Lutte contre l’impunité: la Fondation Panzi du Dr. Mukwege lance une grande campagne de plaidoyer

Vingt ans après des crimes odieux commis en République Démocratique du Congo, plusieurs voix se lèvent et réclament que justice soit faite. C’est le cas de la Fondation Panzi du Nobel congolais 2018, le Dr Mukwege qui a toujours  soutenu qu’il n’y a pas de paix sans justice.

La Fondation Panzi à travers le «programme Chemin de la paix» veut lancer une campagne médiatique et de plaidoyer afin de réclamer que justice soit faite pour les victimes et que désormais cesse toute impunité.

Plusieurs couches de la population ont été sensibilisées pour cette fin. Les groupes des experts, des jeunes, des femmes et autres ont été édifiés  pour qu’ils soient impliqués et accompagnent la campagne.

Cette campagne vise à interpeller, à amener l’opinion tant nationale  qu’internationale à réclamer la justice sur les crimes graves des violations des droits de l’homme et de droit international humanitaire commis en RDC durant les  vingt dernières années. Elle vise également de faire connaître la vision du Prix Nobel de la Paix 2018 qui combat pour une paix durable au Congo ; une paix qui passe avant tout par la justice et la vérité.

«Chemin de la Paix», ce programme de la Fondation Panzi pour la promotion de la justice et la réconciliation pour une paix durable va s’étendre sur toute l’étendue de la République dans l’option de rassembler tout le peuple au tour de la noble cause de justice.

Pour les trois mois qui suivent, la population sera informée sur les différents crimes et violations les plus graves commis en RDC à travers une forte campagne médiatique et de plaidoyer.

En se servant du Rapport Mapping, les organisateurs vont devoir le vulgariser d’abord à travers différents outils de communication (émission audiovisuelles, dépliants, tribunes d’expression populaires, conférences,…) puis réclamer avec la population et mêmes les victimes que ce dernier soit exploité.

Ce rapport qui a recensé au moins 617 crimes et élaborer des recommandations pour la sortie de la crise continue à moisir dans les tiroirs des Nations Unies et cela malgré les atrocités qui continuent à être commises dans le pays.

On ne peut donc prétendre parler réconciliation nationale  sans pour autant passer par la vérité, la justice, la réparation et la garantie de la non répétition insistent les organisateurs.

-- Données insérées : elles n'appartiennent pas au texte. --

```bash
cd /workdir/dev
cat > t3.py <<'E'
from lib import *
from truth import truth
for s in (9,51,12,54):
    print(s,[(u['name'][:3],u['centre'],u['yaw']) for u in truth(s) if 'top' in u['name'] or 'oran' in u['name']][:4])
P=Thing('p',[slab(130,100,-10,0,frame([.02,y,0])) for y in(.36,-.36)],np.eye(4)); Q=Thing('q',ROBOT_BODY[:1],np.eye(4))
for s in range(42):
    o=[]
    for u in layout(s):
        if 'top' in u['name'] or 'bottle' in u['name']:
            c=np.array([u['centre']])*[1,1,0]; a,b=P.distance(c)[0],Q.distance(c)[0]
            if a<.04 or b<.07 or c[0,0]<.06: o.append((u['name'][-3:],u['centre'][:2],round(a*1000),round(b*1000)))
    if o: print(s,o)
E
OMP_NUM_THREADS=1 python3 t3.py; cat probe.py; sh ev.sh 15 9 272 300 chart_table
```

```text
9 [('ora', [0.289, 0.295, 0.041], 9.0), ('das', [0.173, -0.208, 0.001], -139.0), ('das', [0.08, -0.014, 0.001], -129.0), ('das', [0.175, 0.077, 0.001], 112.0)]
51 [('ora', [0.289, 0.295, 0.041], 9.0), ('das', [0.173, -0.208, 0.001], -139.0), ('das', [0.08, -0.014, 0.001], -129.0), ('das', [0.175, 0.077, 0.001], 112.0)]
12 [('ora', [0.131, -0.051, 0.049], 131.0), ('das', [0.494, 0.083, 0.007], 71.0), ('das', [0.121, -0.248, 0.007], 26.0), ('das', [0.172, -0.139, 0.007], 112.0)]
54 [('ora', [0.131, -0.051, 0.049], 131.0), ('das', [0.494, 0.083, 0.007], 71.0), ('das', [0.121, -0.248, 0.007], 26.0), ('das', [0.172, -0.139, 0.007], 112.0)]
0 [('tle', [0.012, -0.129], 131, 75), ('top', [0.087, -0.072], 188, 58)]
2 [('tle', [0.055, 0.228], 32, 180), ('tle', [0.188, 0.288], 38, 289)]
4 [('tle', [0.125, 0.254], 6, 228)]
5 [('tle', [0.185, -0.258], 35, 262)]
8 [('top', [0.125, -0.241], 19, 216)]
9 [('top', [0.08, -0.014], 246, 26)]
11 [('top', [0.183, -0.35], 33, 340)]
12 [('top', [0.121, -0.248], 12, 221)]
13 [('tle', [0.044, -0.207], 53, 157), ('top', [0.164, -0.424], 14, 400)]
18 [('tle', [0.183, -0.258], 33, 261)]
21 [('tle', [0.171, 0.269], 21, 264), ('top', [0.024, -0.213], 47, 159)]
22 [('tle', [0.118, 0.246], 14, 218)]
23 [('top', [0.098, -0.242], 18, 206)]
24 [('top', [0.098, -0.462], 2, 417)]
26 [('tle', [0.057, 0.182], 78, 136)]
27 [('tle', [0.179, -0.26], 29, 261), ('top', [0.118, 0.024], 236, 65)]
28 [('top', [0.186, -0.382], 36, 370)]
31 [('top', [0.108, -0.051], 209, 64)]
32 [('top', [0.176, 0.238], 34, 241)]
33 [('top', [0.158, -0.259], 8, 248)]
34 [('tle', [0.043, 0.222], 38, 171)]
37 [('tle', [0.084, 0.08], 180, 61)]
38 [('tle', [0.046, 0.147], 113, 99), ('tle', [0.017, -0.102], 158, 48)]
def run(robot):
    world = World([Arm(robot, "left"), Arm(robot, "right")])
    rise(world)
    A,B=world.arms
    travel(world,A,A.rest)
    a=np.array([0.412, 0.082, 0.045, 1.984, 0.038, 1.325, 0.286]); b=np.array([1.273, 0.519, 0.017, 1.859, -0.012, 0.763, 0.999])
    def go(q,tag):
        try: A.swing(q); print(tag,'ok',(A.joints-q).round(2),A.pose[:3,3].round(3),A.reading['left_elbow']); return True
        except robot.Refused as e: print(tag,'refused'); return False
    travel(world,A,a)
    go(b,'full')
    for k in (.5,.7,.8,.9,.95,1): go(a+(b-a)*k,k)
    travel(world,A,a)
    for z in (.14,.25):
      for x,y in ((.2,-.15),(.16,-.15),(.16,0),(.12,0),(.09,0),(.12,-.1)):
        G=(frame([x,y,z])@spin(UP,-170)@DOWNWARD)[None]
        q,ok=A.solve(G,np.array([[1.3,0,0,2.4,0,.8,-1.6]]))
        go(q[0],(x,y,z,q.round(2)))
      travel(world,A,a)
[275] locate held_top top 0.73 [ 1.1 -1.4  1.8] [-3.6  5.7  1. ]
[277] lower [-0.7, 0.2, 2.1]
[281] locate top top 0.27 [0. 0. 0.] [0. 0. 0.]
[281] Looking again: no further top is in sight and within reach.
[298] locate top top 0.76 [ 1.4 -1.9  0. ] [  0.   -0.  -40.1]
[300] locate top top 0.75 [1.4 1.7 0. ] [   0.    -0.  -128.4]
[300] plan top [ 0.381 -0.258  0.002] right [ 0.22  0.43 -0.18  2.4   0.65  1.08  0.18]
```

Tels sont les quatre piliers de la justice transitionnelle.

Depuis quelques années, le Prix Nobel congolais de la Paix 2018 s’est investi dans la recherche de la paix durable au Congo mais une paix qui passe d’abord par la justice, la vérité, la réconciliation et la réparation.

Il l’a même  dit à Oslo l’an dernier quand il recevait le prestigieux Prix Nobel avec une l’Irakienne Nadia Murad «les habitants de mon pays ont désespérément besoin de la paix, mais comment construire la paix sur des fosses communes?, comment construire la paix sans réconciliation?, comment construire la paix sans justice?», avait-il dit.

Le docteur Mukwege a aussi dénoncé de voir qu’un rapport important dans la lutte contre l’impunité et la promotion de la justice continue à moisir dans un bureau à New-York. C’est le Rapport Mapping. Il doit être révélé et les noms des auteurs aussi.